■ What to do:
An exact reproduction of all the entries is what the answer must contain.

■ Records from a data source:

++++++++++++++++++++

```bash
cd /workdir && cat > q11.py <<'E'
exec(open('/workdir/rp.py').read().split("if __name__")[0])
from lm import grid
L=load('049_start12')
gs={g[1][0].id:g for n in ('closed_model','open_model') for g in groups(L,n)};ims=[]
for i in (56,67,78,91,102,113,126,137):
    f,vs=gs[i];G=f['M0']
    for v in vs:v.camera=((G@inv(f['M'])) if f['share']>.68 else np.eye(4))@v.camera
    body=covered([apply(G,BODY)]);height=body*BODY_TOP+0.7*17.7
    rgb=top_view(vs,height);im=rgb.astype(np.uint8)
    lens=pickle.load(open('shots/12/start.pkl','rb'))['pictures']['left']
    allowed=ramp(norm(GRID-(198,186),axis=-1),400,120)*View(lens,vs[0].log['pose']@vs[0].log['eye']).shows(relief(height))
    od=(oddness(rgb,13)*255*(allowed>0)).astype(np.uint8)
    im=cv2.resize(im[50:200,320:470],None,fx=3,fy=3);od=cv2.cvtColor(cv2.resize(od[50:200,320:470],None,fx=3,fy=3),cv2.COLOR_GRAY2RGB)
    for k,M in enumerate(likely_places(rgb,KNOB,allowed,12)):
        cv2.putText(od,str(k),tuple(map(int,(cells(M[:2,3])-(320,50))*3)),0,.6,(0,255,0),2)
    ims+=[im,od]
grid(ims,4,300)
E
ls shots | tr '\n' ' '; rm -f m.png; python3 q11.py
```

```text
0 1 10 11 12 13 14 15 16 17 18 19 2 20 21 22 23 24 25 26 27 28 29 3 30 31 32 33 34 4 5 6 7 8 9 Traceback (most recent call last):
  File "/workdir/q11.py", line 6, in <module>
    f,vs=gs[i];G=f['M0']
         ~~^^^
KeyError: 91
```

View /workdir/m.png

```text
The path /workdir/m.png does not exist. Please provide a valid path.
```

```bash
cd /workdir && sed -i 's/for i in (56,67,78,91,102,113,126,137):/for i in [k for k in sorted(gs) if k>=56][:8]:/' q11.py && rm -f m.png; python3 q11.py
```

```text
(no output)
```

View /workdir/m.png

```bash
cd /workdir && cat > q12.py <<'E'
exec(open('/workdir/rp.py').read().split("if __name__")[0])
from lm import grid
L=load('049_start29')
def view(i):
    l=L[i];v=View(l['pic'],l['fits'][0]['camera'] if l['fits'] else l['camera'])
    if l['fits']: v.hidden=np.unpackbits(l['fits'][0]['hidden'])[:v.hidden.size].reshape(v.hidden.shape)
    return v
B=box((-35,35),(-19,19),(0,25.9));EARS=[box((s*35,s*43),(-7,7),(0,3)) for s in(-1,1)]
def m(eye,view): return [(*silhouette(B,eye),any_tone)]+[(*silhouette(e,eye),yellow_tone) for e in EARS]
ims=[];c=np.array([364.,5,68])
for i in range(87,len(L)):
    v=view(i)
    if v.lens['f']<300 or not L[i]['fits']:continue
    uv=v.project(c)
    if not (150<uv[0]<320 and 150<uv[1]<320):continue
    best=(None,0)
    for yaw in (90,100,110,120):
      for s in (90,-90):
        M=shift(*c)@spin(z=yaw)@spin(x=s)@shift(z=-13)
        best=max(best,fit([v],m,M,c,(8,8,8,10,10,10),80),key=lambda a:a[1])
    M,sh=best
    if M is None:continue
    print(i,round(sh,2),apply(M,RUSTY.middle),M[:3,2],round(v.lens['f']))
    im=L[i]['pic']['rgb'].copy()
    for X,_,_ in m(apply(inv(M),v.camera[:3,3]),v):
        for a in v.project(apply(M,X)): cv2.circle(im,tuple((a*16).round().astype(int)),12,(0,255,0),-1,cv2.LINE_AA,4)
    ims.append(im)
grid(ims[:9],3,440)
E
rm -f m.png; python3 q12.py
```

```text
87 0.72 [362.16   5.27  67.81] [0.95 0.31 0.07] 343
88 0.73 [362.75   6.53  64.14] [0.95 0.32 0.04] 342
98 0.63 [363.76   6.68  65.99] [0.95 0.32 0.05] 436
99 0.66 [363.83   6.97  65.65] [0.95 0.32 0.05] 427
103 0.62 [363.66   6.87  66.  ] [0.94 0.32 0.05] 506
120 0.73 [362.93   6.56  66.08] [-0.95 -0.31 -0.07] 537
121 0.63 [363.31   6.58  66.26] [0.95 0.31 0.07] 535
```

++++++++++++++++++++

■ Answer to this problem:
```bash
cd /workdir && cat > q11.py <<'E'
exec(open('/workdir/rp.py').read().split("if __name__")[0])
from lm import grid
L=load('049_start12')
gs={g[1][0].id:g for n in ('closed_model','open_model') for g in groups(L,n)};ims=[]
for i in (56,67,78,91,102,113,126,137):
    f,vs=gs[i];G=f['M0']
    for v in vs:v.camera=((G@inv(f['M'])) if f['share']>.68 else np.eye(4))@v.camera
    body=covered([apply(G,BODY)]);height=body*BODY_TOP+0.7*17.7
    rgb=top_view(vs,height);im=rgb.astype(np.uint8)
    lens=pickle.load(open('shots/12/start.pkl','rb'))['pictures']['left']
    allowed=ramp(norm(GRID-(198,186),axis=-1),400,120)*View(lens,vs[0].log['pose']@vs[0].log['eye']).shows(relief(height))
    od=(oddness(rgb,13)*255*(allowed>0)).astype(np.uint8)
    im=cv2.resize(im[50:200,320:470],None,fx=3,fy=3);od=cv2.cvtColor(cv2.resize(od[50:200,320:470],None,fx=3,fy=3),cv2.COLOR_GRAY2RGB)
    for k,M in enumerate(likely_places(rgb,KNOB,allowed,12)):
        cv2.putText(od,str(k),tuple(map(int,(cells(M[:2,3])-(320,50))*3)),0,.6,(0,255,0),2)
    ims+=[im,od]
grid(ims,4,300)
E
ls shots | tr '\n' ' '; rm -f m.png; python3 q11.py
```

```text
0 1 10 11 12 13 14 15 16 17 18 19 2 20 21 22 23 24 25 26 27 28 29 3 30 31 32 33 34 4 5 6 7 8 9 Traceback (most recent call last):
  File "/workdir/q11.py", line 6, in <module>
    f,vs=gs[i];G=f['M0']
         ~~^^^
KeyError: 91
```

View /workdir/m.png

```text
The path /workdir/m.png does not exist. Please provide a valid path.
```

```bash
cd /workdir && sed -i 's/for i in (56,67,78,91,102,113,126,137):/for i in [k for k in sorted(gs) if k>=56][:8]:/' q11.py && rm -f m.png; python3 q11.py
```

```text
(no output)
```

View /workdir/m.png

```bash
cd /workdir && cat > q12.py <<'E'
exec(open('/workdir/rp.py').read().split("if __name__")[0])
from lm import grid
L=load('049_start29')
def view(i):
    l=L[i];v=View(l['pic'],l['fits'][0]['camera'] if l['fits'] else l['camera'])
    if l['fits']: v.hidden=np.unpackbits(l['fits'][0]['hidden'])[:v.hidden.size].reshape(v.hidden.shape)
    return v
B=box((-35,35),(-19,19),(0,25.9));EARS=[box((s*35,s*43),(-7,7),(0,3)) for s in(-1,1)]
def m(eye,view): return [(*silhouette(B,eye),any_tone)]+[(*silhouette(e,eye),yellow_tone) for e in EARS]
ims=[];c=np.array([364.,5,68])
for i in range(87,len(L)):
    v=view(i)
    if v.lens['f']<300 or not L[i]['fits']:continue
    uv=v.project(c)
    if not (150<uv[0]<320 and 150<uv[1]<320):continue
    best=(None,0)
    for yaw in (90,100,110,120):
      for s in (90,-90):
        M=shift(*c)@spin(z=yaw)@spin(x=s)@shift(z=-13)
        best=max(best,fit([v],m,M,c,(8,8,8,10,10,10),80),key=lambda a:a[1])
    M,sh=best
    if M is None:continue
    print(i,round(sh,2),apply(M,RUSTY.middle),M[:3,2],round(v.lens['f']))
    im=L[i]['pic']['rgb'].copy()
    for X,_,_ in m(apply(inv(M),v.camera[:3,3]),v):
        for a in v.project(apply(M,X)): cv2.circle(im,tuple((a*16).round().astype(int)),12,(0,255,0),-1,cv2.LINE_AA,4)
    ims.append(im)
grid(ims[:9],3,440)
E
rm -f m.png; python3 q12.py
```

```text
87 0.72 [362.16   5.27  67.81] [0.95 0.31 0.07] 343
88 0.73 [362.75   6.53  64.14] [0.95 0.32 0.04] 342
98 0.63 [363.76   6.68  65.99] [0.95 0.32 0.05] 436
99 0.66 [363.83   6.97  65.65] [0.95 0.32 0.05] 427
103 0.62 [363.66   6.87  66.  ] [0.94 0.32 0.05] 506
120 0.73 [362.93   6.56  66.08] [-0.95 -0.31 -0.07] 537
121 0.63 [363.31   6.58  66.26] [0.95 0.31 0.07] 535
```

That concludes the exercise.